В отличие от обычных цветаевских разрывов, довольно быстрых и бессловесных, этот сопровождался текстом “Попытка ревности”, который был написан после женитьбы Родзевича. “После мраморов Каррары / Как живется Вам с трухой – / Гипсовой?” Это уже возвращение к обычной самооценке.
И еще одно отличие: Цветаева редко плохо отзывалась о Родзевиче. Она отзывалась о нем никак. Но сохранилось несколько писем, в которых появляется обычная ироническая, постфактум данная оценка.
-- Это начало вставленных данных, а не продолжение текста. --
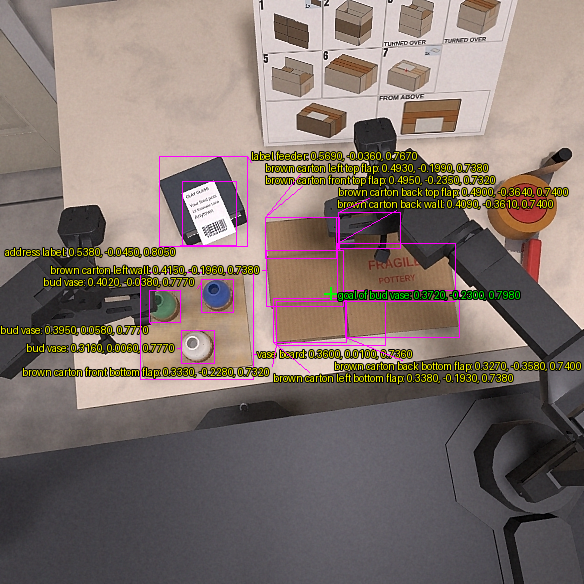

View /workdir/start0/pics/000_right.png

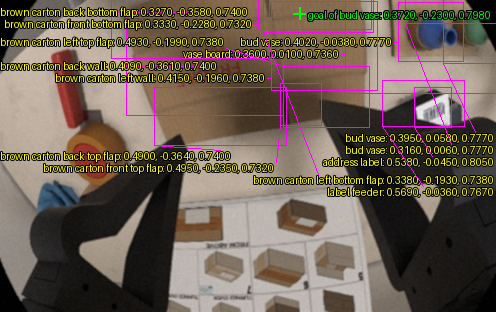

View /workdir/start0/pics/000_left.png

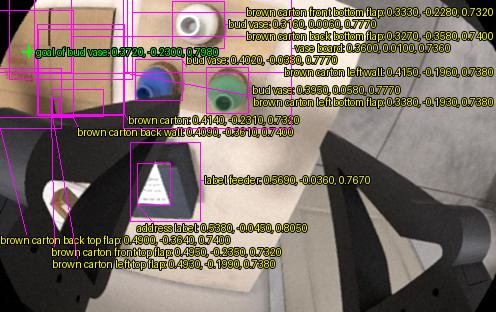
Родзевич же, напротив, с годами осознал, что главным событием его жизни были отношения с Цветаевой, и в старости, живя в Париже в доме престарелых, он беспрерывно вырезал из дерева ее портреты, передавал все артефакты, все сувениры, у него сохранившиеся, через Владимира Сосинского в Москву Ариадне и написал пронзительные воспоминания. И вот этот образ маленького, решительного, насмешливого Казановы, который в старости кается и пишет почти слезливые воспоминания, – это тоже еще одна осуществившаяся цветаевская схема, ее “Конец Казановы”. И потому Мур, как она утверждала (она подчеркивала в письмах, что высчитывала сроки), мог быть только Сережиным.
Мур – наверное, самый оклеветанный человек в мемуаристике ХХ века. А это был страшно одаренный, страшно самолюбивый мальчик, унаследовавший от матери ее германский и римский ум, от отца – его чуткость поразительную и художественное начало (как и Сережа, Мур рисовал замечательно; и Аля, кстати, тоже), совершенно затравленный, не нашедший себя ни во Франции, ни в Москве, осиротевший в 1941 году, когда почти одновременно погибла Марина и убили Сережу (Эфрон пережил ее на две недели, как будто действительно она всю жизнь его хранила). Сохранились его дневники двухтомные, сейчас они переизданы, такие пронзительные по силе… И вот там настоящий Мур – Мур 1942–1943 года, когда в Ташкенте он был вынужден даже воровать. Воровство вышло наружу – и он возвращает украденное. А украл он, чтобы купить наконец поесть. Он же все время страдает от голода, он же огромный, он страшно перерастает свой рост и свой возраст. Он насмешливо, брутально так пишет об этом постыдном разоблачении в своих дневниках – французских и русских. И вот этот гениальный мальчик в 1944 году попадает в действующую армию (Алексей Толстой не может больше прятать его от призыва), где его страшно мучили, ненавидели за его высокомерие и за его неумелость, за его вечно стертые ноги. Погибает он в своем первом же бою, летом 1944 года, и до сих пор неизвестно, кто-то из своих его застрелил или погиб он от вражеской пули. Он похоронен в братской могиле, этот необыкновенный ребенок, в котором цветаевского было гораздо больше, чем в Але, и все это так бесславно и страшно закончилось.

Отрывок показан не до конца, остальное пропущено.